Lisa Parker, a philosopher, is the Dickie, McCamey & Chilcote Professor of Bioethics, Director of the Center for Bioethics & Health Law, and Professor of Human Genetics in the School of Public Health. She directs the University’s Master of Arts in Bioethics Program in The Dietrich School of Arts and Sciences, and is a co-director of the Area of Concentration in Medical Humanities and Ethics in the School of Medicine. She is also a member of the Steering Committee of the Gender, Sexuality, and Women's Studies Program, an affiliated faculty member in the Department of Religious Studies, and a fellow of the Center for Philosophy of Science. She leads the University’s Research, Ethics, and Society Initiative, designed to foster campus-wide discussion of research ethics and the social implications of empirical research, scholarship, and technology development.
Dr. Parker has published extensively on ethical concerns related to the design and conduct of research, particularly genetic research and mental health research, as well as on aesthetic surgery, confidentiality, and informed consent. Her research on ethical issues in genetics/genomics has focused on the ethical management of incidental findings and return of research results, pharmacogenomic research, and genetic enhancement. She has a sustained interest in employing feminist approaches to bioethical issues and in the critical analysis of bioethics as a social practice and field of inquiry.

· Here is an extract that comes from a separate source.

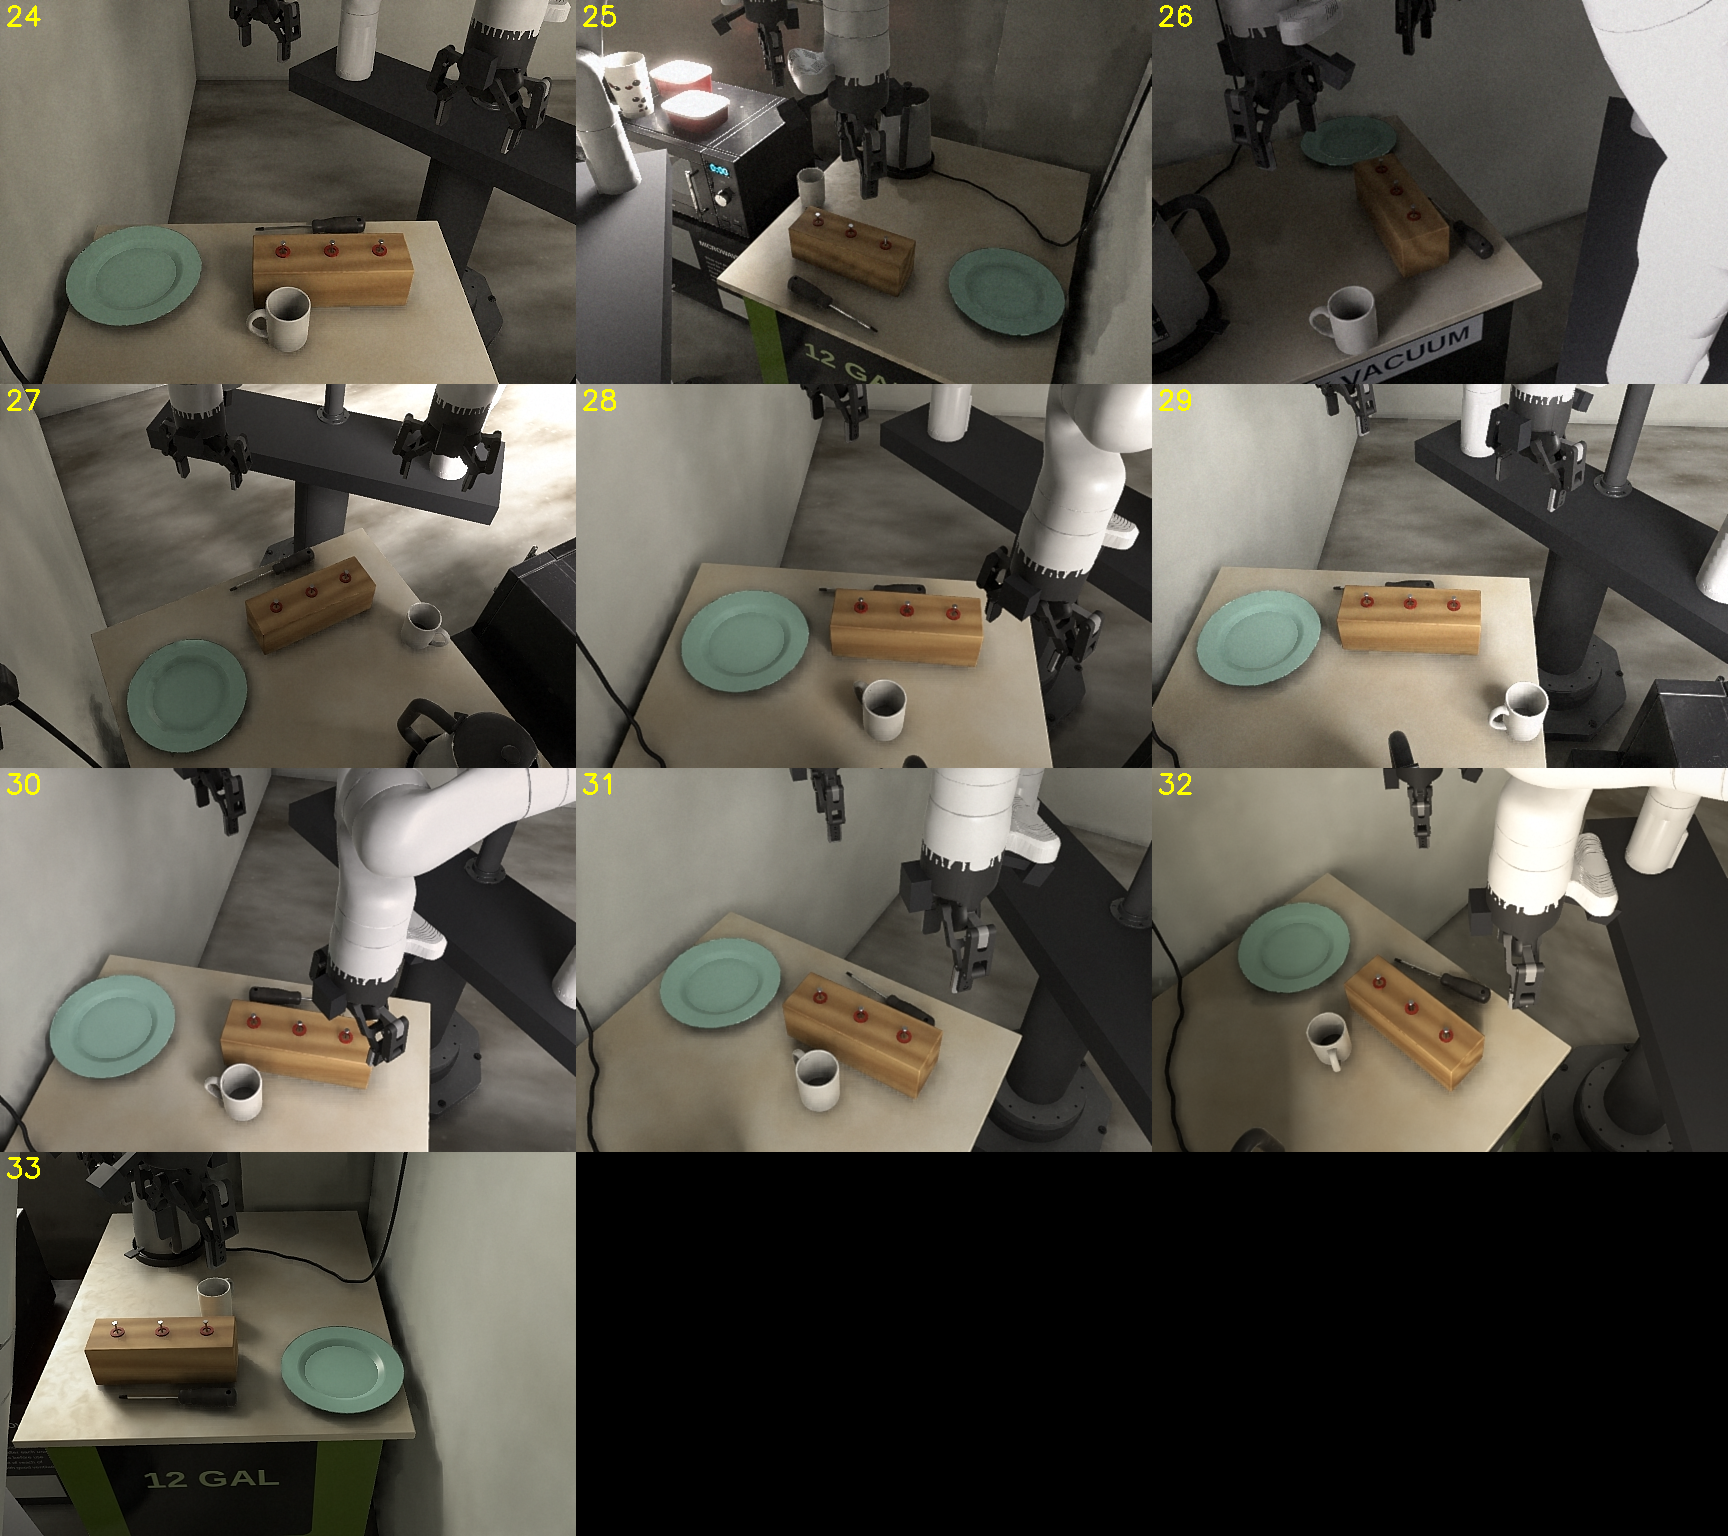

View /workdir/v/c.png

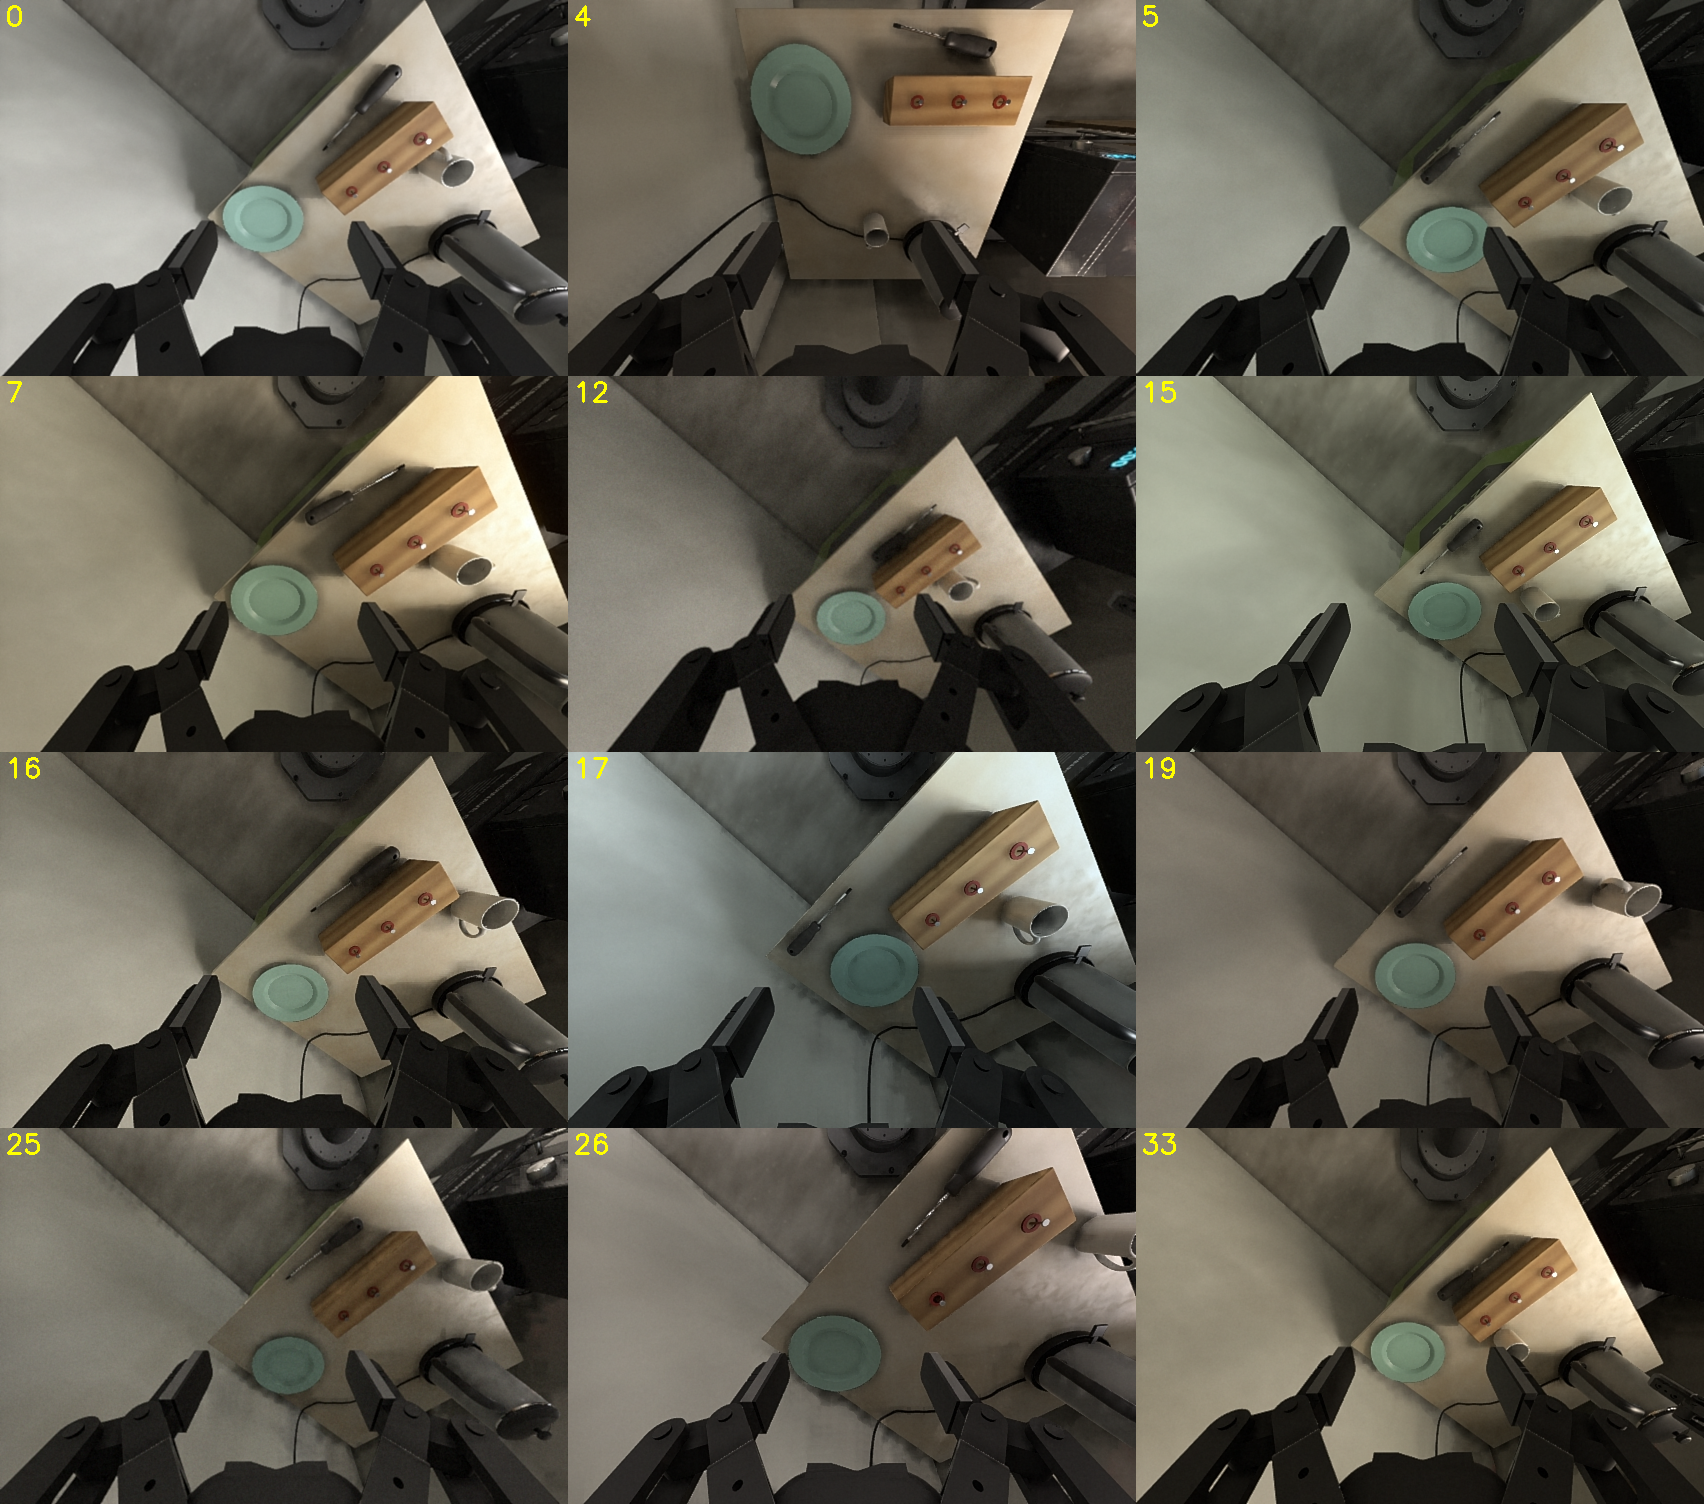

Dr. Parker collaborates with investigators across the University, as well as nationally and internationally, on both empirical studies and theoretical and policy analyses. Topics of her research collaborations range from genomic sequencing and biobanking to depression treatment to traumatic brain injury and mild cognitive impairment. With colleagues in the Department of Religious Studies and the School of Medicine, she is collaborating in the Religion, Medicine, and Healthcare Research Initiative. As Associate Director for Bioethics in the University’s Institute for Precision Medicine, she currently serves as an ethics consultant on studies involving biobanking and whole exome/genome sequencing in different patient populations, as well as the integration of whole genome sequencing data into the Test2Learn educational platform and development of educational modules teaching front-line providers and health system leaders to integrate genomic sequencing into clinical care.
Dr. Parker has chaired and is currently serving a second term on the Genomics and Society Working Group of the National Advisory Council for Human Genome Research for the National Human Genome Research Institute (NHGRI), where she has served on the study section of the ELSI Program (the Ethical, Legal, and Social Implications Program) and on national working groups examining the management of incidental findings and research results. She also serves on the Expert Scientific Panel of the Electronic Medical Records and Genomics (eMERGE) Network.. She is a reviewer for the Maryland Stem Cell Research Fund, as well as national and international research programs including the US Department of Defense, National Science Foundation, and the German Research Fund.
At the University, Dr. Parker was elected to the Faculty Assembly (2022-2025), co-chairs the Institutional Conflict of Interest Committee, and serves on the Humanities Council, the Human Data and Tissue Sharing Committee, the Dual Use Research of Concern (DURC) Committee, the COVID-19 Vaccine Policy Drafting Committee, and the Women in Medicine & Science Forum Planning Committee. She previously served on the Global Health Certificate Planning Committee, the committee proposing the Certificate in Health Humanities, the Information Technology Advisory Committee's Data Governance Subcommittee, and the Plan for Pitt 2025 Steering Committee.
Dr. Parker served as a co-investigator for international research ethics training programs focused in China, Egypt, and India. At the University, her courses include Research Ethics and the Reponsible Conduct of Research, Bioethics, Ethical Issues in Genomic Medicine and Research (in the Honors College), and Gender, Ethics, and the Body, as well as thirty-one directed reading and special topics courses at the graduate level.